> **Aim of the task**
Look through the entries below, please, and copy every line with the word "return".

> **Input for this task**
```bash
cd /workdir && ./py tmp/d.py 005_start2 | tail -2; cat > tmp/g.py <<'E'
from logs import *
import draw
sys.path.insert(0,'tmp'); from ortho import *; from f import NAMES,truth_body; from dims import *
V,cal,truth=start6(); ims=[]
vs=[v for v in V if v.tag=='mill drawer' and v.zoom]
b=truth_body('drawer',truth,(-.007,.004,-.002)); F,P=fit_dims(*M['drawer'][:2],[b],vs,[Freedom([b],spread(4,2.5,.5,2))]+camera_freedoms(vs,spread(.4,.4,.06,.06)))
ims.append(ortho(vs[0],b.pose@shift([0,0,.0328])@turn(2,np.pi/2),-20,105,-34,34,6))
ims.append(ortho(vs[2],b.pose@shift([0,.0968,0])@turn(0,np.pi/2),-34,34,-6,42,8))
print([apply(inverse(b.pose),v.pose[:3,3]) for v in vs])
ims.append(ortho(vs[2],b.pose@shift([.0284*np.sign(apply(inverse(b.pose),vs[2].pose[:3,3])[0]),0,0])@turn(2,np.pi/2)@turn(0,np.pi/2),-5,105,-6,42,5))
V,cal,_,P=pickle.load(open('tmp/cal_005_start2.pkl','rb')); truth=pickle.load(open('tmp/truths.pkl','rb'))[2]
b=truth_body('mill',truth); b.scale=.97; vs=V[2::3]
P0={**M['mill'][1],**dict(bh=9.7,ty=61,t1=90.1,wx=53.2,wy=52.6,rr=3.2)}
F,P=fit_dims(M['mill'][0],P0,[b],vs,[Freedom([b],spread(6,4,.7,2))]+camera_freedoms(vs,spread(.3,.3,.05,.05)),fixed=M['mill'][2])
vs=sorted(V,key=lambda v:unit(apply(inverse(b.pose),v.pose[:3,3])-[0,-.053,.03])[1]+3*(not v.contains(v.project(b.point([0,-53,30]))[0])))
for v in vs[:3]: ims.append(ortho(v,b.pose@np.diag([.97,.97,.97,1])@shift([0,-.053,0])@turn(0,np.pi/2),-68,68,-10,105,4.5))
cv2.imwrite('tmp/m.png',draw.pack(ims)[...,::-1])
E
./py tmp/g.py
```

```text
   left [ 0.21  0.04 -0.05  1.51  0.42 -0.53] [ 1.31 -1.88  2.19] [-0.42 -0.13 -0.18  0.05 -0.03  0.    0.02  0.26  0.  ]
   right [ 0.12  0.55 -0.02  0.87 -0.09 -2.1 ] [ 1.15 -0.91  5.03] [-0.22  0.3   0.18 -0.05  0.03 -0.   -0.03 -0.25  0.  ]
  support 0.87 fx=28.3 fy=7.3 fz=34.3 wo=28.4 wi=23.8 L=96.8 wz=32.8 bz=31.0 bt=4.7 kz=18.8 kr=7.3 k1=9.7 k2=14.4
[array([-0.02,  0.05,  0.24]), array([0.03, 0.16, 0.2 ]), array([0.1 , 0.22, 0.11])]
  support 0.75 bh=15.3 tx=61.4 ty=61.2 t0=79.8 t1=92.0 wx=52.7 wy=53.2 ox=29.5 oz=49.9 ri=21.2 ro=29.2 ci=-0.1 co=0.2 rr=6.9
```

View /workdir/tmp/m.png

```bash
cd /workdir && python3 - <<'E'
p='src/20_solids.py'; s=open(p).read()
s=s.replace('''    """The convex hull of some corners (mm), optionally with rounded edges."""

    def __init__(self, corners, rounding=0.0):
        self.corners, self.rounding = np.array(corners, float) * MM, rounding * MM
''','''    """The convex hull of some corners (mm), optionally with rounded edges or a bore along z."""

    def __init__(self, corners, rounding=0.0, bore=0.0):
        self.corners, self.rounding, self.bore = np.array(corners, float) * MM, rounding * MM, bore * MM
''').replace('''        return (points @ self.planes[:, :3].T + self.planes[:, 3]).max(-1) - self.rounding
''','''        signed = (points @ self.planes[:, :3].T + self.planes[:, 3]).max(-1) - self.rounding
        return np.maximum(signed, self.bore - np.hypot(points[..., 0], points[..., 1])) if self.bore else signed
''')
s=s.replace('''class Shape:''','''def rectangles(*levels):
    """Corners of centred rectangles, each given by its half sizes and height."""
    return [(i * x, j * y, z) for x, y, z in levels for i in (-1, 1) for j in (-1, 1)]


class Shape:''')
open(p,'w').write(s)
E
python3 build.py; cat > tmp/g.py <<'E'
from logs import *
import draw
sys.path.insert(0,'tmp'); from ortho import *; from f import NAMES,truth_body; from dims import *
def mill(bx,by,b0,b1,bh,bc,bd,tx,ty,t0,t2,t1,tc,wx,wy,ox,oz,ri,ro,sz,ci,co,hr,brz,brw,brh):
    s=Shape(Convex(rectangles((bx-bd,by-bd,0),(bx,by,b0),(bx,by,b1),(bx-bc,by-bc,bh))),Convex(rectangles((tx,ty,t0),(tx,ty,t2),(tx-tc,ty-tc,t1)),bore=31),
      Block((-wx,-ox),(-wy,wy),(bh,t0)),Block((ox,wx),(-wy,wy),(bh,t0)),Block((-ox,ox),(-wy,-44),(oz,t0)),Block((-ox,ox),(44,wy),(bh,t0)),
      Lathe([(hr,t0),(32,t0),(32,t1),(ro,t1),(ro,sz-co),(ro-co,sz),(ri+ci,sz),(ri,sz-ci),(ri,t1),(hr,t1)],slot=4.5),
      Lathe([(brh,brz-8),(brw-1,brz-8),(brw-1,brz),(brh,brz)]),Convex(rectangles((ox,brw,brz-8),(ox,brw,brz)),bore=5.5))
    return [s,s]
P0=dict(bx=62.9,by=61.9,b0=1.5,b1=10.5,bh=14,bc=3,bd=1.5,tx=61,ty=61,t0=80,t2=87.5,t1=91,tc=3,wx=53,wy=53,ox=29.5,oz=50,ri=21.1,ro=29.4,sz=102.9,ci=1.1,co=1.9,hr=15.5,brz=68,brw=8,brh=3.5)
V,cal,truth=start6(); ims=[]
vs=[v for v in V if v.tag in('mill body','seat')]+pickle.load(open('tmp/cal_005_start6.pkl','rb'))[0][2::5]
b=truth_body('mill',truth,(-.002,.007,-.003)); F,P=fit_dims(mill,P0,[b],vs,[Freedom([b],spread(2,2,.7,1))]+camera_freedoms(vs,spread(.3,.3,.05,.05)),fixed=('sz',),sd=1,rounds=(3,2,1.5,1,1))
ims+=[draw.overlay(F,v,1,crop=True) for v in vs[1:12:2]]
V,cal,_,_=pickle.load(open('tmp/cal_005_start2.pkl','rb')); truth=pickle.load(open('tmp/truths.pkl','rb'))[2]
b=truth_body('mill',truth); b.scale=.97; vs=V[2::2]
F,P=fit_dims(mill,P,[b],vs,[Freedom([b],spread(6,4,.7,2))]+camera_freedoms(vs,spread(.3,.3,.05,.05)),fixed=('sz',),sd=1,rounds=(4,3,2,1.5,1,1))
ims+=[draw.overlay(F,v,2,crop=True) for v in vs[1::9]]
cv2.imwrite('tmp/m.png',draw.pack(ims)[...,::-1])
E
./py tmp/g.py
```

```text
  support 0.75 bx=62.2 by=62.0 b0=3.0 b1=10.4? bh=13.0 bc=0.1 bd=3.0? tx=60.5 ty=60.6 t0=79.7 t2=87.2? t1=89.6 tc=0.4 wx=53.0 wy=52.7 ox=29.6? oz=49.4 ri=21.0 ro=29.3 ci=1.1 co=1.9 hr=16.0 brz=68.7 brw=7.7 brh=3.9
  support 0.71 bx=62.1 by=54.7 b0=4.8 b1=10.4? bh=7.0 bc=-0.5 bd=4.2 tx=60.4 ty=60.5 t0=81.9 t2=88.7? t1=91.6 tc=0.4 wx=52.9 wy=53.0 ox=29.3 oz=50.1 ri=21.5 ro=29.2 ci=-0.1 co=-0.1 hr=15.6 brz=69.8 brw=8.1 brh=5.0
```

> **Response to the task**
''').replace('''        return (points @ self.planes[:, :3].T + self.planes[:, 3]).max(-1) - self.rounding
        return np.maximum(signed, self.bore - np.hypot(points[..., 0], points[..., 1])) if self.bore else signed
    return [(i * x, j * y, z) for x, y, z in levels for i in (-1, 1) for j in (-1, 1)]
    return [s,s]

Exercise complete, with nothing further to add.